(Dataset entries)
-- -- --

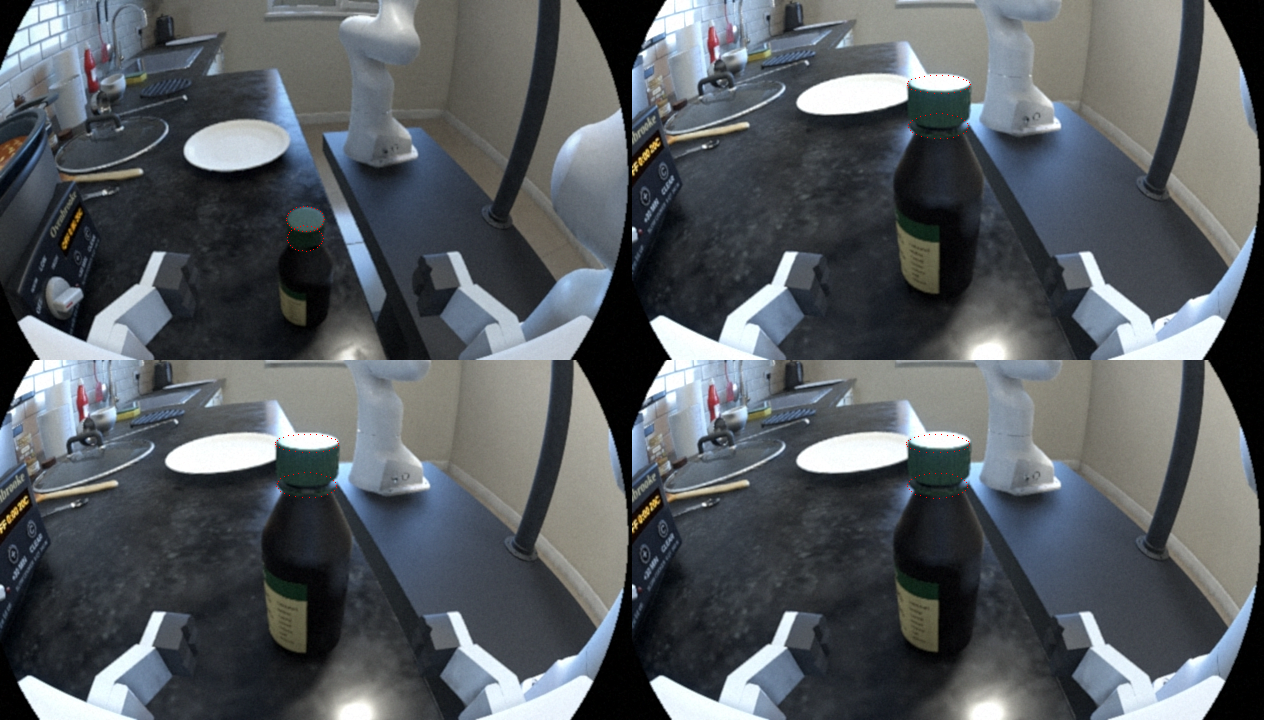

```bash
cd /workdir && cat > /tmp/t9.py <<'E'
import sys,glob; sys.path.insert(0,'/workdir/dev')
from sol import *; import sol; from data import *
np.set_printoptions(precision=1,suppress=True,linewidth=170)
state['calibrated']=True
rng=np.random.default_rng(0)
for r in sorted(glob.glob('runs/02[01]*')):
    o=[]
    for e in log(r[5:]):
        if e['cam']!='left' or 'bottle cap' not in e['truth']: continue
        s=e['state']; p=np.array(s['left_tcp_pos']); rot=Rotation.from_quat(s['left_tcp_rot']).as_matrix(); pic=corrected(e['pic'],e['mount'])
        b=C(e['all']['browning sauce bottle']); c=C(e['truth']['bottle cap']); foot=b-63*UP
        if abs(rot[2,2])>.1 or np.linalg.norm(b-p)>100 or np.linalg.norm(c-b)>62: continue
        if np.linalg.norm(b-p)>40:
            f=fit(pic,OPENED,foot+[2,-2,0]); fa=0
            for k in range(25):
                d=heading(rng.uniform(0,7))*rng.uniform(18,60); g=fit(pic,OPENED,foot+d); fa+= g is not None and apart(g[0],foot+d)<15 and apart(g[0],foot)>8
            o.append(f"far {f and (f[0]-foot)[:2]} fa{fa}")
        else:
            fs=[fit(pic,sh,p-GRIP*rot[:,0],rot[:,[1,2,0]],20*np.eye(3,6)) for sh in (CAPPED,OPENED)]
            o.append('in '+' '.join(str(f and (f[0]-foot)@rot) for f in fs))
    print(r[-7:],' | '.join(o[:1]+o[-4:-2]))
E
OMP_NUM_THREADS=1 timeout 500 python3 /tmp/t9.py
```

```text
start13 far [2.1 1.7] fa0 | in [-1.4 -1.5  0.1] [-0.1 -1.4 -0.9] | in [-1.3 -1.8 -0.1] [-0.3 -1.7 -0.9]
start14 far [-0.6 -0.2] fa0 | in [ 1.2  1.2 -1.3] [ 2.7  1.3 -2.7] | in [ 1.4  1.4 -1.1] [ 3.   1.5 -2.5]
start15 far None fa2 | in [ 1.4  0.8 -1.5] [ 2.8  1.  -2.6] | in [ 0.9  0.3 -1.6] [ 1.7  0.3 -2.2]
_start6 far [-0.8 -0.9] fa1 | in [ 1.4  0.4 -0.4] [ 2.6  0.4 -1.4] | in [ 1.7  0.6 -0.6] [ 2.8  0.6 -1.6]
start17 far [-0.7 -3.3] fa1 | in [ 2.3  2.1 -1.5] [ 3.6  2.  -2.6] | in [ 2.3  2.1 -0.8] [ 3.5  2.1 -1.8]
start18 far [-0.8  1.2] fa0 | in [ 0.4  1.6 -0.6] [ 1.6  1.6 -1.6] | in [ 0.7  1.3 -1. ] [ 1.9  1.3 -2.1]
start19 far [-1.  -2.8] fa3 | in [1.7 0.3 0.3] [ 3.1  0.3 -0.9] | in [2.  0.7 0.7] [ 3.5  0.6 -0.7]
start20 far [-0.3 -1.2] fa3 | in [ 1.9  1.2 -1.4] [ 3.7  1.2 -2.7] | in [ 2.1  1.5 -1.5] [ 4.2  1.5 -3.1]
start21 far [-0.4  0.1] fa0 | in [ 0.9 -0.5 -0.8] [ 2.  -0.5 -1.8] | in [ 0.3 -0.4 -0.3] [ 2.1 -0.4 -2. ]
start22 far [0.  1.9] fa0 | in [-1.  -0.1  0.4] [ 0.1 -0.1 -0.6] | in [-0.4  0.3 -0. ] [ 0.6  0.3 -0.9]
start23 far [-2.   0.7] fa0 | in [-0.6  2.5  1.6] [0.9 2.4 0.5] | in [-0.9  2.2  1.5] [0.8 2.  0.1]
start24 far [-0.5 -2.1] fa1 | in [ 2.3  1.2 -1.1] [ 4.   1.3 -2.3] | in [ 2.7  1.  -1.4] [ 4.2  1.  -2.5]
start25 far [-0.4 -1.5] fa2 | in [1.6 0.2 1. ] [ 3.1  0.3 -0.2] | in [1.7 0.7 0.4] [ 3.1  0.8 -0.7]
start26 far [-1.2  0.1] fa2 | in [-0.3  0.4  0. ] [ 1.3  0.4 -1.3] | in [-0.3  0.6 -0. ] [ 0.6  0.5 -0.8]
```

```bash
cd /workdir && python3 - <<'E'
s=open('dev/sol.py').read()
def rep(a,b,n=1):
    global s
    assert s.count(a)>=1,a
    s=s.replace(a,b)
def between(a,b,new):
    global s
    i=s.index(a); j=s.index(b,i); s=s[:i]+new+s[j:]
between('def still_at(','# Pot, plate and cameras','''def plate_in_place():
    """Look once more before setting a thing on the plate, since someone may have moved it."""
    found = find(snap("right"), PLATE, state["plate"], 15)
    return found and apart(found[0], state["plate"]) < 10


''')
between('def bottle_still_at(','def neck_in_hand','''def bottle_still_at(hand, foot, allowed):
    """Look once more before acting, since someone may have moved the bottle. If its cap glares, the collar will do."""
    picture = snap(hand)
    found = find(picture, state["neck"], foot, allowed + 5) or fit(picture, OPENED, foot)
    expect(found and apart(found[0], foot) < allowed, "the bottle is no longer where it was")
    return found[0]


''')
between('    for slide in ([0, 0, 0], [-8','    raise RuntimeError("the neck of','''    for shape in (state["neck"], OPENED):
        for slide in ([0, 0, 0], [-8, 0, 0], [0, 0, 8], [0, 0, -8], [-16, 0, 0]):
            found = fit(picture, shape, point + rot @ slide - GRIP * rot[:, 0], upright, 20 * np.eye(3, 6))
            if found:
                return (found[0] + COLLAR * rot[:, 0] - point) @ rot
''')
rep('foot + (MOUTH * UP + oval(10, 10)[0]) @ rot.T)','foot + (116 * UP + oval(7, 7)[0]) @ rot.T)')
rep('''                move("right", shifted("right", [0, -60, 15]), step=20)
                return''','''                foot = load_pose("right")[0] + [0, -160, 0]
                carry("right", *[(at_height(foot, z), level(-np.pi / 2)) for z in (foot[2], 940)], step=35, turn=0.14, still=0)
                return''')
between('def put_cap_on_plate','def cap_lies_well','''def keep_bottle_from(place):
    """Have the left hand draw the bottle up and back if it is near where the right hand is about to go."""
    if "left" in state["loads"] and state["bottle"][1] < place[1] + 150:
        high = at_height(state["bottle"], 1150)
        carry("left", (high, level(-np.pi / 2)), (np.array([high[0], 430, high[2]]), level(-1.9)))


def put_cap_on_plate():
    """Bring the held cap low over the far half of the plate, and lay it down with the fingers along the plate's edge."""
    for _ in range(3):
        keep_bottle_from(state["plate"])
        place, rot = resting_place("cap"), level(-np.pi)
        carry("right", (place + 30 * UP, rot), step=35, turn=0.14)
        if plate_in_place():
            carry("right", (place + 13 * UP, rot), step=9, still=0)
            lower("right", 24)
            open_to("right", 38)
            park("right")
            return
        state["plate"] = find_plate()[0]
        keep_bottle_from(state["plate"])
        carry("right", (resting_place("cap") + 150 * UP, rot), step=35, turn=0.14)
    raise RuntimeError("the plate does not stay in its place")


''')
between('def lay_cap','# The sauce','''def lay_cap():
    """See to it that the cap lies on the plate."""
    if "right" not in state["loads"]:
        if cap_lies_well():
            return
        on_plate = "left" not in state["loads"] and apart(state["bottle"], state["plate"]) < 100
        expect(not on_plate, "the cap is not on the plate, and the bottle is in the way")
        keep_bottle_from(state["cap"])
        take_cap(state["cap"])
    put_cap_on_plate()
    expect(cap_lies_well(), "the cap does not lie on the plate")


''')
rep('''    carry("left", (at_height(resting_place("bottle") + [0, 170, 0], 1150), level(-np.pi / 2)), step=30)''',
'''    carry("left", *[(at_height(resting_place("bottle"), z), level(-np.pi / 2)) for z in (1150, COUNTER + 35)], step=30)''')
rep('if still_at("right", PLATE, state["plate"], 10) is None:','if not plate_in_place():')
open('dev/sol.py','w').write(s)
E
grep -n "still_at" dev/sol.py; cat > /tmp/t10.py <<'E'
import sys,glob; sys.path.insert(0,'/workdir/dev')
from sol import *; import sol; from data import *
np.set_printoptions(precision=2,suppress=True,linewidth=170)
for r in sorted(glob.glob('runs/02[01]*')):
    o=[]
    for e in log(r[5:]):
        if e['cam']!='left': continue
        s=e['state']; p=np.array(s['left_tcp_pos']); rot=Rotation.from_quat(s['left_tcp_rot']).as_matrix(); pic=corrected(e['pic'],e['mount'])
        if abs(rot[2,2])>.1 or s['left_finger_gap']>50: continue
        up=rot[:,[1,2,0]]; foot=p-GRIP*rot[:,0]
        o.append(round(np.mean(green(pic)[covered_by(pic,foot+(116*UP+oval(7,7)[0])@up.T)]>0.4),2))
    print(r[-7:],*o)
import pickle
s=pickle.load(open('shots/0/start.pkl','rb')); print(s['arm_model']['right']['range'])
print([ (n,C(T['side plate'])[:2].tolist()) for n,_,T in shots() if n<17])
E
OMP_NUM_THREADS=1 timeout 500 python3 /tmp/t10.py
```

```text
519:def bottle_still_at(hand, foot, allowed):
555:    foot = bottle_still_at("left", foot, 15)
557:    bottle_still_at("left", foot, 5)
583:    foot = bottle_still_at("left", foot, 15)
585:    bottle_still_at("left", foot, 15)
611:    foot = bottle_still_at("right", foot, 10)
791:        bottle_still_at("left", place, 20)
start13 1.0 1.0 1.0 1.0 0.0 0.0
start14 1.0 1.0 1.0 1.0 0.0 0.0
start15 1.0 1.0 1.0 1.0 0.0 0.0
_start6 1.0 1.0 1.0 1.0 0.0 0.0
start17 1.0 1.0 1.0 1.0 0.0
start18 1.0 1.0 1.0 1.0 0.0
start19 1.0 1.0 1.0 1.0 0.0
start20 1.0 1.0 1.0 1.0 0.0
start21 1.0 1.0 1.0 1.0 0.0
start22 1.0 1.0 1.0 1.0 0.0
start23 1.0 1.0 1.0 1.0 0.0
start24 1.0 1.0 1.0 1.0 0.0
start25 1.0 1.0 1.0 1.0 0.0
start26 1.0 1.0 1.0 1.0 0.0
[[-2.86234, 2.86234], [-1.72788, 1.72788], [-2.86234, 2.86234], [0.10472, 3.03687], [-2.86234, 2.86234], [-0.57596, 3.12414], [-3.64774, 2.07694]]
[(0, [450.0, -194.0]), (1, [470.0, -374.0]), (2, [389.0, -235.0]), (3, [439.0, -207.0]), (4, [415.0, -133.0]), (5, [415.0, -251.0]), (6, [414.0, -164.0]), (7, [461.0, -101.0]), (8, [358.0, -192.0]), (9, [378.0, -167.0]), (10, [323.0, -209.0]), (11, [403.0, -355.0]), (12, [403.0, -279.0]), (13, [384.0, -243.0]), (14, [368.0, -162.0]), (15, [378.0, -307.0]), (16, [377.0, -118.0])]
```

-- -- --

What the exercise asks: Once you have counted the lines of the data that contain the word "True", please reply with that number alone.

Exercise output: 3